By Waikwa Wanyoike
There is a lot to say about the report issued by the Building Bridges Initiative (BBI) on the content of the constitutional proposals, including the proposals on the resumption of an imperial and overbearing president; ballooning of Parliament; the appetite for the President to take away the independence of the Judiciary and the Director of Public Prosecutions – by gravely interfering with the objective removal processes in the current constitution; taking over any constitution safeguard to make police professional – name it.Still, for these proposals to have a chance to become official amendments to the Constitution, sponsors of BBI will have to surmount various procedural and substantive challenges. Can they?
The first key challenge is that whatever process BBI process follows, the amendments must go through Parliament. However, Parliament currently faces dissolution for failing to comply with the Constitution in passing the two-thirds gender law. This is problematic for at least two reasons. First, Parliament is illegitimate and unconstitutional.
Illegitimate because Parliament, which itself is facing imminent dissolution for failing to adhere to the Constitution, lacks constitutional and moral authority to undertake the consequential business of amending the Constitution, and especially where part of what BBI amendment relates to tinkering with provisions on two-thirds gender rule.
Second, regardless of whether Parliament is dissolved in accordance with the Chief Justice’s advisory or not, it is still unconstitutional and illegitimate because its current composition is not constitutionally gendered compliant.
The next major challenge and point of illegitimacy is the Independent Electoral and Boundaries Commission (IEBC).
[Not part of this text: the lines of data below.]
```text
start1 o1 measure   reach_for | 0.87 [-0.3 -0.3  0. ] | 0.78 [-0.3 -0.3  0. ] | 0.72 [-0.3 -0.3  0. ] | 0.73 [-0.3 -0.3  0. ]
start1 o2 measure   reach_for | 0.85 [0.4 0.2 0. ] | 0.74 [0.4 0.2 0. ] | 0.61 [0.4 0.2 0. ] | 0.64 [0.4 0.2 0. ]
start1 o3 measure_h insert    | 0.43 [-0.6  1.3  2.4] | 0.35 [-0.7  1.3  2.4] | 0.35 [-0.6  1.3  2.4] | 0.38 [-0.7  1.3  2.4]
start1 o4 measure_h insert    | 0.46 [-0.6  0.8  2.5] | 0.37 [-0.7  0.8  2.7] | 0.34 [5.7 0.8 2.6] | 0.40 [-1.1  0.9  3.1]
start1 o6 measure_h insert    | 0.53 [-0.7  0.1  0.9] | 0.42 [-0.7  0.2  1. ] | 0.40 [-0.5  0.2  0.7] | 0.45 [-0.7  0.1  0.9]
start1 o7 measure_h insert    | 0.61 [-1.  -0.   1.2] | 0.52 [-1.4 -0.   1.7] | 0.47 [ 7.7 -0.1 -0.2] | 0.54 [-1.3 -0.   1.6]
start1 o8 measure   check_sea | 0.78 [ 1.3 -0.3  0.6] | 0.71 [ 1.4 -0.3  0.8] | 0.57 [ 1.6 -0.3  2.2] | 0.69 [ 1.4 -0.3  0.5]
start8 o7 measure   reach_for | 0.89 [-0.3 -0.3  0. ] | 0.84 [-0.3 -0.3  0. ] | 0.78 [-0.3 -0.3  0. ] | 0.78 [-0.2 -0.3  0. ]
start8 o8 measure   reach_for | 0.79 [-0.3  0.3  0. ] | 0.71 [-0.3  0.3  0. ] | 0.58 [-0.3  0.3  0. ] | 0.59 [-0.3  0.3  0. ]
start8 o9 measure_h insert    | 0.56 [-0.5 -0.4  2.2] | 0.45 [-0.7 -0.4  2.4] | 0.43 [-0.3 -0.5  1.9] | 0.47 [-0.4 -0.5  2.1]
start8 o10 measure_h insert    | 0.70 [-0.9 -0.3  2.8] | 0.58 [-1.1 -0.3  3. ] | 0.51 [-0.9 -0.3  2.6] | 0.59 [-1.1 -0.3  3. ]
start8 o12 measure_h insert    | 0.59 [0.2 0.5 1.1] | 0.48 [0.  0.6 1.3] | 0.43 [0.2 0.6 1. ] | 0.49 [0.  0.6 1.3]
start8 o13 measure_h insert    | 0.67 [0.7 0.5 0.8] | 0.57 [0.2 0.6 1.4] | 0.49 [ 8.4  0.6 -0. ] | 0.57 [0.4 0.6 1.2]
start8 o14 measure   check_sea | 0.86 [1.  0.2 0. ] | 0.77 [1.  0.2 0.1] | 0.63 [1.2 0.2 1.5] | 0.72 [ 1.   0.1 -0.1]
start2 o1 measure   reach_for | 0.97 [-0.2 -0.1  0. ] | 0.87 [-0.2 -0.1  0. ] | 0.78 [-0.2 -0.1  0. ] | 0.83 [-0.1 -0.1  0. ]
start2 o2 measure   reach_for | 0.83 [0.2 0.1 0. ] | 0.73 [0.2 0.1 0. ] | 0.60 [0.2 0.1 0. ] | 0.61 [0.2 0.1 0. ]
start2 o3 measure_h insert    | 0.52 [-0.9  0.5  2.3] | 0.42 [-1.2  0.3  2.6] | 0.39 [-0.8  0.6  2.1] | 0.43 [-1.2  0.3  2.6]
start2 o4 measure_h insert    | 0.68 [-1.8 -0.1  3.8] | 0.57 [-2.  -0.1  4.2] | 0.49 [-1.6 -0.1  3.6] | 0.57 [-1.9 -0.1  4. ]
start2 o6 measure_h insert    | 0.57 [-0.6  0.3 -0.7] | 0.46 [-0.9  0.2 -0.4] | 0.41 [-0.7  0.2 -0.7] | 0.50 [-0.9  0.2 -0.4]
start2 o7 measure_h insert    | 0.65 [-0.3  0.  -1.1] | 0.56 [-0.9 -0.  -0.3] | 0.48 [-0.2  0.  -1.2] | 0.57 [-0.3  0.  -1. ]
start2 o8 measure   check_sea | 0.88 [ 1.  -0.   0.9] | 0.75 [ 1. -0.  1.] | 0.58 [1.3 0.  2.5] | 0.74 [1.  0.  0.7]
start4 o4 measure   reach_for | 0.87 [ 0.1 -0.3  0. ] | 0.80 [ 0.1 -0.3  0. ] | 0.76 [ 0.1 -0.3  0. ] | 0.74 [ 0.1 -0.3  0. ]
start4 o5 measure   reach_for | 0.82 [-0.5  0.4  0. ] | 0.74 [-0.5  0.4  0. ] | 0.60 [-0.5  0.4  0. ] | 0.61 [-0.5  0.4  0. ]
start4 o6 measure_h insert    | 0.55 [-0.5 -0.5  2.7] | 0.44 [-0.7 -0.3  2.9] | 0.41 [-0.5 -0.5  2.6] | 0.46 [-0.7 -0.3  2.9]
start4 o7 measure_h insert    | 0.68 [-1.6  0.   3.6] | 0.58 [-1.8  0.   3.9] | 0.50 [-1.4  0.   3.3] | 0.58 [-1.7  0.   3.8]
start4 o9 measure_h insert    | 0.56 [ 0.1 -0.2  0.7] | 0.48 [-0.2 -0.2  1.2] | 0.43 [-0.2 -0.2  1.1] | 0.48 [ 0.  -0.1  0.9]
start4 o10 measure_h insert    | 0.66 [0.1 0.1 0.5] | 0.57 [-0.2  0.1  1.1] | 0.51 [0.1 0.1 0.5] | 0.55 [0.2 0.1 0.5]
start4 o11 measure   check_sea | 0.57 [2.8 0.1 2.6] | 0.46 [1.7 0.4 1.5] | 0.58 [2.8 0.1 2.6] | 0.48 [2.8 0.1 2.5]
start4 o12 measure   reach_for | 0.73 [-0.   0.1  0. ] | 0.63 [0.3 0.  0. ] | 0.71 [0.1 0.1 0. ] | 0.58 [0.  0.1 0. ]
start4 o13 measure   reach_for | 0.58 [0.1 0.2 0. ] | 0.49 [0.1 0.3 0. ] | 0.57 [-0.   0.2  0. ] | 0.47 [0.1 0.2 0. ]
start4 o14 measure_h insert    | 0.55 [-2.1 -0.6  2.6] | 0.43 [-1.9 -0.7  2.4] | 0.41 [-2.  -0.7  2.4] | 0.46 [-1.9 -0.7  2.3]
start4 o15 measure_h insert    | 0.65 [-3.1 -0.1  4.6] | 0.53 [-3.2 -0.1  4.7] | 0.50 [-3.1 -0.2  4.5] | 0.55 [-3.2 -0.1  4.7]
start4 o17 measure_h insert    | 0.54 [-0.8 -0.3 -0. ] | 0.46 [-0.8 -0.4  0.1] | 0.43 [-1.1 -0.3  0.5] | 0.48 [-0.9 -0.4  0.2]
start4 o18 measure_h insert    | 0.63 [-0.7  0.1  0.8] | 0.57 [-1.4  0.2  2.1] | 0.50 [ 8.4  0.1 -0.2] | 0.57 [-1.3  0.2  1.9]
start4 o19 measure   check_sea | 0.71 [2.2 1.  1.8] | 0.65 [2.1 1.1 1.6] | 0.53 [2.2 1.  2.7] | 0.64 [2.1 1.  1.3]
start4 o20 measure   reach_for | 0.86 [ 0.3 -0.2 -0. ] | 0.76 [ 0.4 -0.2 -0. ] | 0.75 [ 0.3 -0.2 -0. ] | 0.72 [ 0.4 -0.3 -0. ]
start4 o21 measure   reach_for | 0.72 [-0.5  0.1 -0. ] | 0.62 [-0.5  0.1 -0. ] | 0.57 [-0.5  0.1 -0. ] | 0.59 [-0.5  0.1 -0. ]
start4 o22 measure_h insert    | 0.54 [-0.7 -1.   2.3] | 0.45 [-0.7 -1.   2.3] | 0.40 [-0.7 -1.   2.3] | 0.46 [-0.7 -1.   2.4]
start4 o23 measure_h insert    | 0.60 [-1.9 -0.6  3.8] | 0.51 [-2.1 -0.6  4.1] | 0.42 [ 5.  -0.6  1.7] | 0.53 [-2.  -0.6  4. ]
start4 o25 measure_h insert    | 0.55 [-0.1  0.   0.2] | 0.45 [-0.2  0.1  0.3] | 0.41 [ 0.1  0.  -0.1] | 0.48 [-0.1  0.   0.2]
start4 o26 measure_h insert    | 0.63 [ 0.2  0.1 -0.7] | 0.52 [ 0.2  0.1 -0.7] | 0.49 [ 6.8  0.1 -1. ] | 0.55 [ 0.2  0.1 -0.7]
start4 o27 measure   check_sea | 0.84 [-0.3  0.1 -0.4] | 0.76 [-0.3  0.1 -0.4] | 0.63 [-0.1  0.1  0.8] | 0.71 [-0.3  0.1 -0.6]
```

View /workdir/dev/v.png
The commission is illegal for failure to meet the basic gender and simple statutory composition requirements on quorum.
Of course, BBI proposes to amend the Constitution to provide for an alternative and president and party-heavily controlled process of selecting IEBC commissioners. There is also currently an equivalent statutory proposal in Parliament to do exactly that – which however may require consensus building to pass.
IEBC is critical in the BBI amendment process because the proposals made require having a referendum. Not only does IEBC conduct a referendum, but it also formulates the question for the referendum. Additionally, if BBI chooses to follow the popular initiative option, IEBC would have to verify the one million signatures needed to start a popular initiative amendment process.
An illegitimate and illegal IEBC soils the process through which BBI would need to travel to change the Constitution.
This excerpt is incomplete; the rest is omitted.